She was not afraid, but she was not so very calm as she fancied she was, for afterwards, even on that very evening, she found it impossible to remember anything that happened from the moment when the sallow maid entered the dressing-room again, closely followed by the call-boy, who knocked on the open door and spoke her stage name, until she found herself well out on the stage, in Rigoletto's arms, uttering the girlish cry which begins Gilda's part. The three notes, not very high, not very loud, were drowned in the applause that roared at her from the house.

It was so loud, so unexpected, that she was startled for a moment, and remained with one arm on the barytone's shoulder looking rather shyly across the lowered footlights and over the director's head. He had already laid down his baton to wait.

'You must acknowledge that, and I must begin over again,' said the barytone, so loud that Margaret fancied every one must hear him.

He moved back a little when he had spoken and left her in the middle of the stage.
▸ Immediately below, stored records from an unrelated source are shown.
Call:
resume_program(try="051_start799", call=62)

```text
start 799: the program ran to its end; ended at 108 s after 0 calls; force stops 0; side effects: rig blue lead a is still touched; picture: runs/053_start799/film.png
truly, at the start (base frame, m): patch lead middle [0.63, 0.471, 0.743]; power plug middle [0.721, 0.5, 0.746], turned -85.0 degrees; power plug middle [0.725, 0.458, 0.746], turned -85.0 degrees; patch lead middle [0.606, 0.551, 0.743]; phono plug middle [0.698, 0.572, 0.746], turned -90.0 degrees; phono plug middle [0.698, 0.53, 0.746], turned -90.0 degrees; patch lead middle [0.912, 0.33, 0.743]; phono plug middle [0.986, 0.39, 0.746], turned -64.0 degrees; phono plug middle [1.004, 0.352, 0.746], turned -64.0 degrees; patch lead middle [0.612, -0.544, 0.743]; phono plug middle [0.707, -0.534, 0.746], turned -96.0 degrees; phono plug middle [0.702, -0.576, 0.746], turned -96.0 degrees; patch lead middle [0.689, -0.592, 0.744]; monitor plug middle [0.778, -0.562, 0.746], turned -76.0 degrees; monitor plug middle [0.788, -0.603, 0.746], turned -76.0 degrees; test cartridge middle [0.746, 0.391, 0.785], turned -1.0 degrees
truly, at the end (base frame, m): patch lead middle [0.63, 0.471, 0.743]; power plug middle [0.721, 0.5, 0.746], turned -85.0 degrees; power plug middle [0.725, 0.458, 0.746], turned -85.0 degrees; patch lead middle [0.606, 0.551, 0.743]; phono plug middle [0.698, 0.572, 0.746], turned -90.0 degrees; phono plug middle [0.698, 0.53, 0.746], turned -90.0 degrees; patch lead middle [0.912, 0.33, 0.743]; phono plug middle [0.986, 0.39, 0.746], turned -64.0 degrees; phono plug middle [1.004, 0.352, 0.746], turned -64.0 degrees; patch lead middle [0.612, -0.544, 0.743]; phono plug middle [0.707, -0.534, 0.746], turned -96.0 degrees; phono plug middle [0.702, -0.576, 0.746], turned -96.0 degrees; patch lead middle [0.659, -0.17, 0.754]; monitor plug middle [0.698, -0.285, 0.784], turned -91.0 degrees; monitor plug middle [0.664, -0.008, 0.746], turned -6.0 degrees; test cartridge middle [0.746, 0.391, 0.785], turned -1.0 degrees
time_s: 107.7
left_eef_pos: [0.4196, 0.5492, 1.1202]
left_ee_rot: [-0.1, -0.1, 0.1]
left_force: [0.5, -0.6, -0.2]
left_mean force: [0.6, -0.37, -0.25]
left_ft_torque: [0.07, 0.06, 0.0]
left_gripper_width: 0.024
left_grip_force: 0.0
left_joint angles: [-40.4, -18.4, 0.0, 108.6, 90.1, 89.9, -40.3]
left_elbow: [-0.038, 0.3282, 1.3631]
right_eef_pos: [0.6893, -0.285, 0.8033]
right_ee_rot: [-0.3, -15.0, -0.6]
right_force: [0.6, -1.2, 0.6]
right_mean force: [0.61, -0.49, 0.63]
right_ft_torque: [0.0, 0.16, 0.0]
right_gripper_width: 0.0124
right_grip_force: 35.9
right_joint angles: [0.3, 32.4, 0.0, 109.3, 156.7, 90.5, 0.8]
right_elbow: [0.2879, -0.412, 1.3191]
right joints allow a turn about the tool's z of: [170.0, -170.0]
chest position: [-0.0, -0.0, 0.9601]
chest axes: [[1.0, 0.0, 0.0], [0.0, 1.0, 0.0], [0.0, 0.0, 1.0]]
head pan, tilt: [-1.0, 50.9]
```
She drew herself up, bent her head, smiled, and made a little courtesy, all as naturally as if she had never done anything else. Thereupon the clapping grew louder for one instant, and then ceased as suddenly as it had begun. The director raised his baton and looked at her, Rigoletto came forward once more calling to her, and she fell into his arms again with her little cry. There was no sound from the house now, and the silence was so intense that she could easily fancy herself at an ordinary rehearsal, with only a dozen or fifteen people looking on out of the darkness.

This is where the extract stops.